Joshua Wilson v. the State of Texas

CourtCourt of Appeals of Texas
DecidedJanuary 18, 2023
Docket05-22-00311-CR
StatusPublished

This text of Joshua Wilson v. the State of Texas (Joshua Wilson v. the State of Texas) is published on Counsel Stack Legal Research, covering Court of Appeals of Texas primary law. Counsel Stack provides free access to over 12 million legal documents including statutes, case law, regulations, and constitutions.

Bluebook
Joshua Wilson v. the State of Texas, (Tex. Ct. App. 2023).

Opinion

AFFIRMED and Opinion Filed January 18, 2023

S In The Court of Appeals Fifth District of Texas at Dallas No. 05-22-00311-CR

JOSHUA WILSON, Appellant V. THE STATE OF TEXAS, Appellee

On Appeal from the 397th Judicial District Court Grayson County, Texas Trial Court Cause No. 069937

MEMORANDUM OPINION Before Justices Partida-Kipness, Nowell, and Kennedy Opinion by Justice Nowell A jury convicted Joshua Wilson of burglary of a habitation. In a single issue,

appellant argues the evidence is insufficient to sustain the conviction. We affirm the

trial court’s judgment.

When reviewing the sufficiency of the evidence to support a conviction, we

consider the evidence in the light most favorable to the verdict. Edward v. State, 635

S.W.3d 649, 655 (Tex. Crim. App. 2021). The verdict will be upheld if any rational

trier of fact could have found all the essential elements of the offense proven beyond

a reasonable doubt. Id. “This familiar standard gives full play to the responsibility of the trier of fact fairly to resolve conflicts in the testimony, to weigh the evidence,

and to draw reasonable inferences from basic facts to ultimate facts.” Jackson v.

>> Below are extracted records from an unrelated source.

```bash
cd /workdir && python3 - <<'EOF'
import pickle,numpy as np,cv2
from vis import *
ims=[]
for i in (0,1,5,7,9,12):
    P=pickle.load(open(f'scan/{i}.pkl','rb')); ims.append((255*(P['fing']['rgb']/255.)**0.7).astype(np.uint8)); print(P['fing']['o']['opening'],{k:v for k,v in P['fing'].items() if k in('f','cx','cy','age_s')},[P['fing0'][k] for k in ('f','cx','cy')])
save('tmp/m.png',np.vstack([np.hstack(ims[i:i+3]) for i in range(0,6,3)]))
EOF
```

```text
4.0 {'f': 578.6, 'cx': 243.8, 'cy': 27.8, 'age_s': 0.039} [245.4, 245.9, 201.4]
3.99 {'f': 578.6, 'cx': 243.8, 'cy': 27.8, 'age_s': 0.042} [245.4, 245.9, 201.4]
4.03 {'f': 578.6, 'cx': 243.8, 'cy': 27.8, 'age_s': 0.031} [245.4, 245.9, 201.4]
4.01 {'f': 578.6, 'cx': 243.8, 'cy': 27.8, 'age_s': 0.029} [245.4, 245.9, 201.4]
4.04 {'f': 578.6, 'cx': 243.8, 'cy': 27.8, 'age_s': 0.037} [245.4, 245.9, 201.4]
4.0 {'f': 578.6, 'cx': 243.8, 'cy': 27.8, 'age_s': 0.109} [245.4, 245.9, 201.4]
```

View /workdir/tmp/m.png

Virginia, 443 U.S. 307, 319 (1979). The jury is the sole judge of the weight and

credibility of the evidence. Edward, 635 S.W.3d at 655. When considering a claim

of evidentiary insufficiency, we must keep in mind that a juror may choose to believe

or disbelieve all, some, or none of the evidence presented. Id. Further, while jurors

may not base their decision on mere speculation or unsupported inferences, they may

draw reasonable inferences from the evidence. Id. The evidence is sufficient to

support a conviction, and thus the jury’s verdict is not irrational, if “the inferences

necessary to establish guilt are reasonable based upon the cumulative force of all the

evidence when considered in the light most favorable to the verdict.” Id. at 655-56

(quoting Wise v. State, 364 S.W.3d 900, 903 (Tex. Crim. App. 2012)). When faced

with conflicts in the evidence, a reviewing court shall presume that the fact finder

resolved those conflicts in favor of the verdict and defer to that determination. Id.

As applicable here, a person commits an offense if, without the effective

consent of the owner, the person enters a habitation with intent to commit theft. TEX.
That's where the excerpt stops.